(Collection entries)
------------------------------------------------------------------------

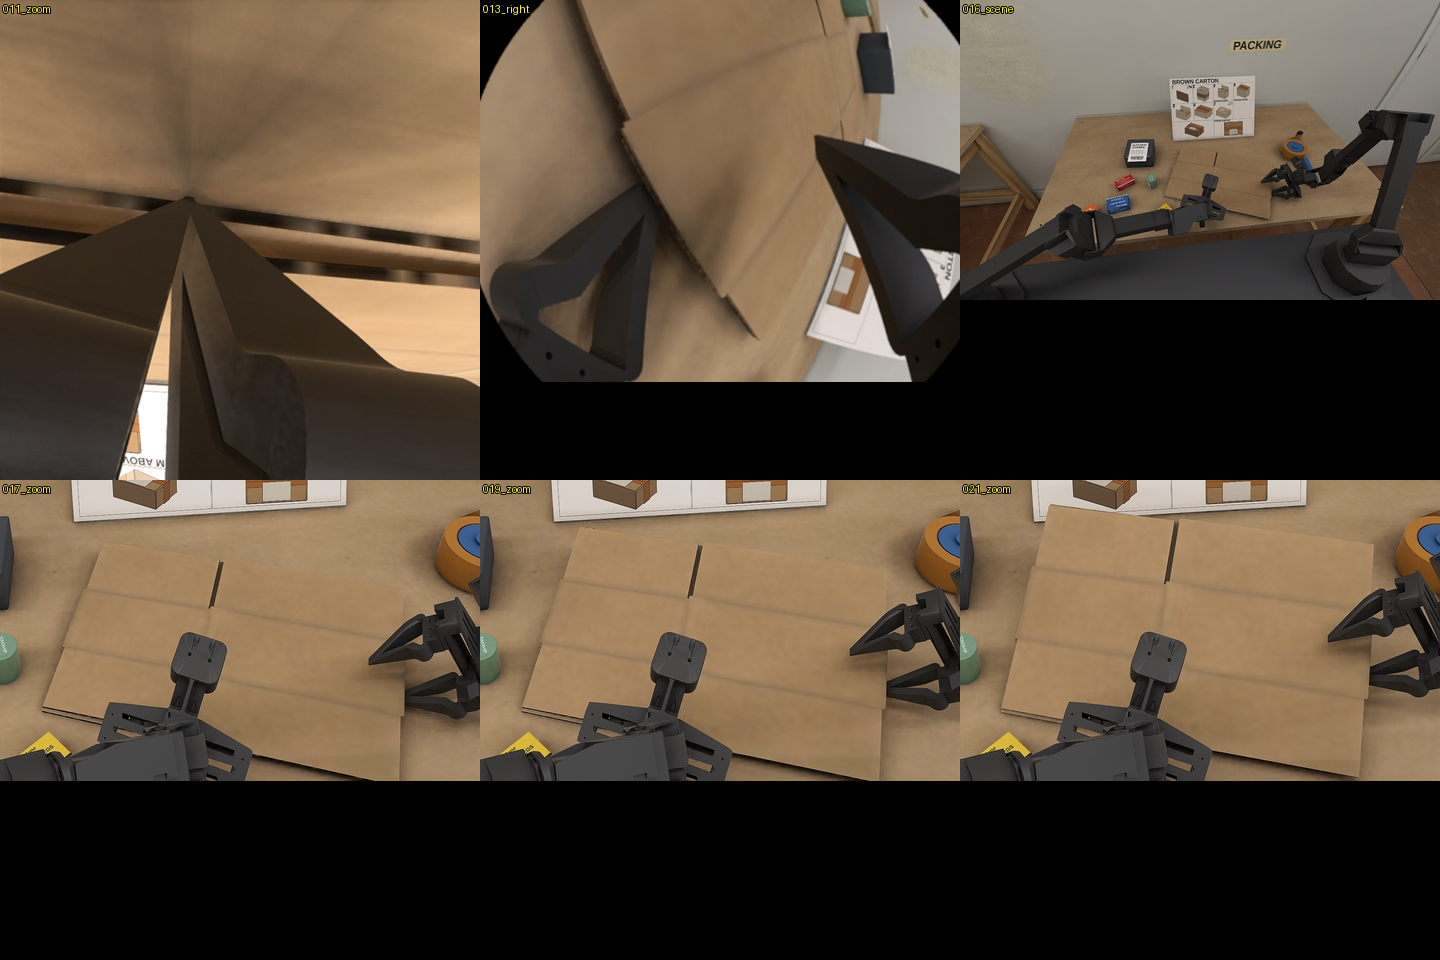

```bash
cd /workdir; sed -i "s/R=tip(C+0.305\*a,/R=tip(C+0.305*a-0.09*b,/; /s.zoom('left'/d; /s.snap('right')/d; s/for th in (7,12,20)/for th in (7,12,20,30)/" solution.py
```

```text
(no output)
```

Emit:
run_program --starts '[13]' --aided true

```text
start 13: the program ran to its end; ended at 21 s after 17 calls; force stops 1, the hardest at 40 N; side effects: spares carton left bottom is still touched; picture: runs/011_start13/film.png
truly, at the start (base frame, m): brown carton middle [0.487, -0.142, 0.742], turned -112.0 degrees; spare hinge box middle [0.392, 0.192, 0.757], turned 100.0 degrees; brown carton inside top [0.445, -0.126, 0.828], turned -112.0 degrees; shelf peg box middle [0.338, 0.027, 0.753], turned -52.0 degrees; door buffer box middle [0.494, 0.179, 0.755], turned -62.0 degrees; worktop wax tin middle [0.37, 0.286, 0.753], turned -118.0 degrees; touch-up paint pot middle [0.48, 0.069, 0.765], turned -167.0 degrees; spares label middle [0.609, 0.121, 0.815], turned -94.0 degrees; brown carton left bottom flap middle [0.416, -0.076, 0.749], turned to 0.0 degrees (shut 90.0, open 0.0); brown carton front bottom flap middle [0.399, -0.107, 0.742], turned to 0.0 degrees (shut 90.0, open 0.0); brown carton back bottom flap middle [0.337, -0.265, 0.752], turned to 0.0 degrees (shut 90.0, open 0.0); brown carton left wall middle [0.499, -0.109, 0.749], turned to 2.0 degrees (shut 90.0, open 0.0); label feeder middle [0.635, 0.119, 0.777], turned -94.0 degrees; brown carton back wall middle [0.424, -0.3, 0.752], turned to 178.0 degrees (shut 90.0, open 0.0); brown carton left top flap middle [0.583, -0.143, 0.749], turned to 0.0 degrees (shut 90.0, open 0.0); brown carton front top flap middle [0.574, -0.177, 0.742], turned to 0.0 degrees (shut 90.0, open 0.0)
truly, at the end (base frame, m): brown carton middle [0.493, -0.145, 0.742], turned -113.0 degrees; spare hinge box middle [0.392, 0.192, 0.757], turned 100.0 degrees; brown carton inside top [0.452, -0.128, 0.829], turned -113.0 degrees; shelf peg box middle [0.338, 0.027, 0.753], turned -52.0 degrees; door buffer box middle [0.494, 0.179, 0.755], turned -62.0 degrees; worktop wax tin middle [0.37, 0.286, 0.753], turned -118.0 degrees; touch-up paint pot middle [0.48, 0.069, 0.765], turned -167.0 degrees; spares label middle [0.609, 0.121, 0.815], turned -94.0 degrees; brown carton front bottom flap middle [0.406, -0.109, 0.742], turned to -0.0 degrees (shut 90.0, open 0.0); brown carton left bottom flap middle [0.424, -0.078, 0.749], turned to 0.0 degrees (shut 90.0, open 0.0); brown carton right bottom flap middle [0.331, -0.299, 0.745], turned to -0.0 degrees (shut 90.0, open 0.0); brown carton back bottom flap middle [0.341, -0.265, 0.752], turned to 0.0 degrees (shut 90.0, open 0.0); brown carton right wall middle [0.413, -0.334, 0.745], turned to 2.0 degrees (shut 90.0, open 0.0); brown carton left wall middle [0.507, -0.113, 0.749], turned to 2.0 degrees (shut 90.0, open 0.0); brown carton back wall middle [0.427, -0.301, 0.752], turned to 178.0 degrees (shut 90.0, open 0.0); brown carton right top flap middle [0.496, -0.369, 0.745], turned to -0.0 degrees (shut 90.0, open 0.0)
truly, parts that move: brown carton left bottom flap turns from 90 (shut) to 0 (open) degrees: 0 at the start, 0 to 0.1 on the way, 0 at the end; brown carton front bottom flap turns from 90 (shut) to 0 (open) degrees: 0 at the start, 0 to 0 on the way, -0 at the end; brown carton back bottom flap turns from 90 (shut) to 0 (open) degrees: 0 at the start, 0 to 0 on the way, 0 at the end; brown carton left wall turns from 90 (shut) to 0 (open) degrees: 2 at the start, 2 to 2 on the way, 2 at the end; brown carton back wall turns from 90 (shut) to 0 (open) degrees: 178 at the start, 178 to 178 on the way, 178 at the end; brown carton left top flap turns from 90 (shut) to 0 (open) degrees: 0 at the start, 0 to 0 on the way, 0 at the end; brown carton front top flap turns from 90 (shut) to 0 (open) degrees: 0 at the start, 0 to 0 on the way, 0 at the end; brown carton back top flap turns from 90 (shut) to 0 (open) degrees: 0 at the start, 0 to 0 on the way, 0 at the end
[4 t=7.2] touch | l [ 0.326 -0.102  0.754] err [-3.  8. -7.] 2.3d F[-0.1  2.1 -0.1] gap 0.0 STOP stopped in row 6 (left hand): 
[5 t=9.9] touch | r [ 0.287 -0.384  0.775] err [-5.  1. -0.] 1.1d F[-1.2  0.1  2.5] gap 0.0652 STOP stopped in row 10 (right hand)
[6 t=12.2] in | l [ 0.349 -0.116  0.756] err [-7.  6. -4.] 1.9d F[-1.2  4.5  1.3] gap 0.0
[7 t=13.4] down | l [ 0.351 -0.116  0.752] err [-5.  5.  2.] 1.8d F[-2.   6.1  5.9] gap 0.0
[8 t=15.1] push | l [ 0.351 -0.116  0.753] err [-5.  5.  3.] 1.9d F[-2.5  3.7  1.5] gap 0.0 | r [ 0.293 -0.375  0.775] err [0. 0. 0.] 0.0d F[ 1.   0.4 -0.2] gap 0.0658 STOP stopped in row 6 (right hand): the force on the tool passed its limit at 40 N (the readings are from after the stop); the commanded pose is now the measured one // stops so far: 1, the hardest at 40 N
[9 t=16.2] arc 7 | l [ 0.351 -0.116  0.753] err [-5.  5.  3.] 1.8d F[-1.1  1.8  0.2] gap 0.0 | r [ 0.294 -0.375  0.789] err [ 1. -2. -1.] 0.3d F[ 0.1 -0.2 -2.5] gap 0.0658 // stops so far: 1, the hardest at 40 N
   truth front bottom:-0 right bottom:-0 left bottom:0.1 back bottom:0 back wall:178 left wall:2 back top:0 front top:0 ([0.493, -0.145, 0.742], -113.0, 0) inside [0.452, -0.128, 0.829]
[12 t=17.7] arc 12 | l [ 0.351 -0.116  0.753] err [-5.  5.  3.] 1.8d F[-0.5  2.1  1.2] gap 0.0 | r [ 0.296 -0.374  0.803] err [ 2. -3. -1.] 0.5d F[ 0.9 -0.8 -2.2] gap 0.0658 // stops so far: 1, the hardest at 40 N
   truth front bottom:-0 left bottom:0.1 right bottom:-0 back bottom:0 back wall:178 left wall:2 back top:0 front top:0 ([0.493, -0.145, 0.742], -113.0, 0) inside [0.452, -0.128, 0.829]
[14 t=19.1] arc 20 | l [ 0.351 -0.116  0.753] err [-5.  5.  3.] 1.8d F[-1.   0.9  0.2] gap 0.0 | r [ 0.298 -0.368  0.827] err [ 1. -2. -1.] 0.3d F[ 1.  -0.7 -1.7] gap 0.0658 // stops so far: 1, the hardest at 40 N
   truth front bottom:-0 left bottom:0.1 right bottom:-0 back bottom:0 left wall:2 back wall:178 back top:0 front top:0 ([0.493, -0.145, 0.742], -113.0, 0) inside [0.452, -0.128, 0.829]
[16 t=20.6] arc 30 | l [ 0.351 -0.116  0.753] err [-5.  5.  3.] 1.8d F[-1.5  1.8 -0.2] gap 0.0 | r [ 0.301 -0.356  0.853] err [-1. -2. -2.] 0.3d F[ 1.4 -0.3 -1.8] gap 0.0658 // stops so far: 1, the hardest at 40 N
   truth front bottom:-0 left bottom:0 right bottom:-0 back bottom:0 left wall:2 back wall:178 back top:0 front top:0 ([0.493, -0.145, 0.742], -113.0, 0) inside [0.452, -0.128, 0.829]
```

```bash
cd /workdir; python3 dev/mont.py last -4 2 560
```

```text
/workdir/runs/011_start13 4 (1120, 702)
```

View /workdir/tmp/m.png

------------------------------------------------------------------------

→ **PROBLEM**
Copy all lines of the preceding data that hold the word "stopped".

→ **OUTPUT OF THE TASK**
[4 t=7.2] touch | l [ 0.326 -0.102  0.754] err [-3.  8. -7.] 2.3d F[-0.1  2.1 -0.1] gap 0.0 STOP stopped in row 6 (left hand): 
[5 t=9.9] touch | r [ 0.287 -0.384  0.775] err [-5.  1. -0.] 1.1d F[-1.2  0.1  2.5] gap 0.0652 STOP stopped in row 10 (right hand)
[8 t=15.1] push | l [ 0.351 -0.116  0.753] err [-5.  5.  3.] 1.9d F[-2.5  3.7  1.5] gap 0.0 | r [ 0.293 -0.375  0.775] err [0. 0. 0.] 0.0d F[ 1.   0.4 -0.2] gap 0.0658 STOP stopped in row 6 (right hand): the force on the tool passed its limit at 40 N (the readings are from after the stop); the commanded pose is now the measured one // stops so far: 1, the hardest at 40 N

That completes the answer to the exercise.